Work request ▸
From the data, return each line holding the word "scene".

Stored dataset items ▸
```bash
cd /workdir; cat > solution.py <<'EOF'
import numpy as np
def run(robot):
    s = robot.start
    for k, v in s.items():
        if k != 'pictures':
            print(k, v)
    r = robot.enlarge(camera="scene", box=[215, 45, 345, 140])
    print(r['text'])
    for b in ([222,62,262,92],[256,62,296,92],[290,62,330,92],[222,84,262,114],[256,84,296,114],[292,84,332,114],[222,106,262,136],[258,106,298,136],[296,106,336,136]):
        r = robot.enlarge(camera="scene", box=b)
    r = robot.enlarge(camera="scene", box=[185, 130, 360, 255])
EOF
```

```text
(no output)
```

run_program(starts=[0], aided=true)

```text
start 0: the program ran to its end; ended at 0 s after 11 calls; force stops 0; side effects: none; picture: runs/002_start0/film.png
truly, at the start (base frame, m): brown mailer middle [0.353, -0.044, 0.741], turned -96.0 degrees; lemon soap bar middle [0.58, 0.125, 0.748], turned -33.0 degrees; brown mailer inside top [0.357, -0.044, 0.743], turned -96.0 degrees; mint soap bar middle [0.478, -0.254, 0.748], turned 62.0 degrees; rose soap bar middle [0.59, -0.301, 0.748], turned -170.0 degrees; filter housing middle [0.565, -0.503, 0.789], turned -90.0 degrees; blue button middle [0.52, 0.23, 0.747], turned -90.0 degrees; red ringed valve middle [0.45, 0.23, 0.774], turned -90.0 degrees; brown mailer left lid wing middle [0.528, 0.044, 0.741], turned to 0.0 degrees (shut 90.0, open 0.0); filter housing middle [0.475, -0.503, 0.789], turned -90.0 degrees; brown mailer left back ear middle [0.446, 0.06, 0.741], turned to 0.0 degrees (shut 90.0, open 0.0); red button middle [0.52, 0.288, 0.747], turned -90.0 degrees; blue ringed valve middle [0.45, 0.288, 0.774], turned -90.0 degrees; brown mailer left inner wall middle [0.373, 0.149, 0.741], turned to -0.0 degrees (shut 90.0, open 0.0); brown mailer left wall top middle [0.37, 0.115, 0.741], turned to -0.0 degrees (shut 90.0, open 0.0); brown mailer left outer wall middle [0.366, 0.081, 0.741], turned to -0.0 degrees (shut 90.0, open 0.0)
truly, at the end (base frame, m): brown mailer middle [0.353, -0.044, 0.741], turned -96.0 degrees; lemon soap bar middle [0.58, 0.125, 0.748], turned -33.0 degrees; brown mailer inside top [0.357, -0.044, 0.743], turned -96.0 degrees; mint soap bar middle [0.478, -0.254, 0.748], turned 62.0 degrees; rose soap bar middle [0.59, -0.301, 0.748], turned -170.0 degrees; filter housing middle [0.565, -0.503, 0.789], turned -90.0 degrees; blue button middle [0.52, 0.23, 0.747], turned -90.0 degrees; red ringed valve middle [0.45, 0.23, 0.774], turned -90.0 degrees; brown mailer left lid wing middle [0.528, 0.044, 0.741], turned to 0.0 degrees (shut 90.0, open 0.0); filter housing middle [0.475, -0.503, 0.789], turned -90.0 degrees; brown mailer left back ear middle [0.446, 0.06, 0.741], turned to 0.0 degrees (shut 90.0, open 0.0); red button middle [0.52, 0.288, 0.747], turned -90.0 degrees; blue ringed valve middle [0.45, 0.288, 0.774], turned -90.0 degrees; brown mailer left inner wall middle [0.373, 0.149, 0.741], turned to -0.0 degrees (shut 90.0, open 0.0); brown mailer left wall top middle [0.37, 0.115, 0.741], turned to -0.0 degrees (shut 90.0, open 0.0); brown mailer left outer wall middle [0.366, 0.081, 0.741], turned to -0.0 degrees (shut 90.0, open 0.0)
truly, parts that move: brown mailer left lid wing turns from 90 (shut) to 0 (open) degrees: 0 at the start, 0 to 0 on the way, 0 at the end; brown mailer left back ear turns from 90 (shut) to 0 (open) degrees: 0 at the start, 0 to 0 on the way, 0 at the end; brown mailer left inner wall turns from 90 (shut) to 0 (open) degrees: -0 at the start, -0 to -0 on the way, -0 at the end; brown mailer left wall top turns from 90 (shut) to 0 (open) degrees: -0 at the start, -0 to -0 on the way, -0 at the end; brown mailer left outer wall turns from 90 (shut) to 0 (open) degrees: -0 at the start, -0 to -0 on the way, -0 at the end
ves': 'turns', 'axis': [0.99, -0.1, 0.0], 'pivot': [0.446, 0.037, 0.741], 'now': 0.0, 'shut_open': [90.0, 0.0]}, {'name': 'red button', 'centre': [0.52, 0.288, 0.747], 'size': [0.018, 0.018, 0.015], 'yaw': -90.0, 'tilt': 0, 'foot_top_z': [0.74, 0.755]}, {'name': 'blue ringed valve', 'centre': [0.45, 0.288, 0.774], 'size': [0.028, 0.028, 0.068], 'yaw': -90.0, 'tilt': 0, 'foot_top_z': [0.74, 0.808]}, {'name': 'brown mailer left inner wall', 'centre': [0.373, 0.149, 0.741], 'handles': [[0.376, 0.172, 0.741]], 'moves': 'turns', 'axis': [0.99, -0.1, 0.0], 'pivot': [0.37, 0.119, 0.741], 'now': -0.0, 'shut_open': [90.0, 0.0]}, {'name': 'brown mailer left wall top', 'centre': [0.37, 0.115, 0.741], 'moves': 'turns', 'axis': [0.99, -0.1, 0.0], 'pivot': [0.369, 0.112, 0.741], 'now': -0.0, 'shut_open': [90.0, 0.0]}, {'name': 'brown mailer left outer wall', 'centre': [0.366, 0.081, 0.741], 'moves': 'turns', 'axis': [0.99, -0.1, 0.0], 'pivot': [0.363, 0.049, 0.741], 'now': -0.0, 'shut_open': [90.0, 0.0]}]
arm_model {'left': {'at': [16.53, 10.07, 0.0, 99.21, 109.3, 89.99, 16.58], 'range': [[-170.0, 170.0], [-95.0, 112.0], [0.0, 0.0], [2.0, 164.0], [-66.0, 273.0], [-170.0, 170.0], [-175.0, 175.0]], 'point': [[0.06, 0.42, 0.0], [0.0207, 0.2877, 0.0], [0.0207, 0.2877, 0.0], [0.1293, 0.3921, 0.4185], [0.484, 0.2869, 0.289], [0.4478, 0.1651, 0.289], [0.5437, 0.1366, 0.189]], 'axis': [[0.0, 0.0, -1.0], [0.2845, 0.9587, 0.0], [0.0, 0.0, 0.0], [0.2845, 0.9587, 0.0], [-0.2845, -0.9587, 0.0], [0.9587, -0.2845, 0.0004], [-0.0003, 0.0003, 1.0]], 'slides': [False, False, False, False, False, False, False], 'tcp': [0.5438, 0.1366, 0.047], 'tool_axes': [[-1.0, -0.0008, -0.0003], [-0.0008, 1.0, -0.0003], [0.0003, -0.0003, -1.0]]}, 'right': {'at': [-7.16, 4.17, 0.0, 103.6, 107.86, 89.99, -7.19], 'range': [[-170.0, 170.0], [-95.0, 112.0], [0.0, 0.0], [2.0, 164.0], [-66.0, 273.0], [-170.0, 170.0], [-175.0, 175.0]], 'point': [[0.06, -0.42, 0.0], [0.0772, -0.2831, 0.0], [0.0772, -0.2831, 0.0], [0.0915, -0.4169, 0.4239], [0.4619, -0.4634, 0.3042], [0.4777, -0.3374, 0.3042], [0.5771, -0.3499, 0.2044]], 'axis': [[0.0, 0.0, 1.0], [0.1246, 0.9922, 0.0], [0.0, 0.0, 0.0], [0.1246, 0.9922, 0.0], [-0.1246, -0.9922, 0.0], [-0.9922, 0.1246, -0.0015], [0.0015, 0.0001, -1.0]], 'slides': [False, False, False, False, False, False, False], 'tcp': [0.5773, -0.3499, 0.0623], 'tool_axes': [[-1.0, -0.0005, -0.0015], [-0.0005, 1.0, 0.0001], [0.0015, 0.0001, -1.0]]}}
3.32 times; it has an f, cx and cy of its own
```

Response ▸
    r = robot.enlarge(camera="scene", box=[215, 45, 345, 140])
        r = robot.enlarge(camera="scene", box=b)
    r = robot.enlarge(camera="scene", box=[185, 130, 360, 255])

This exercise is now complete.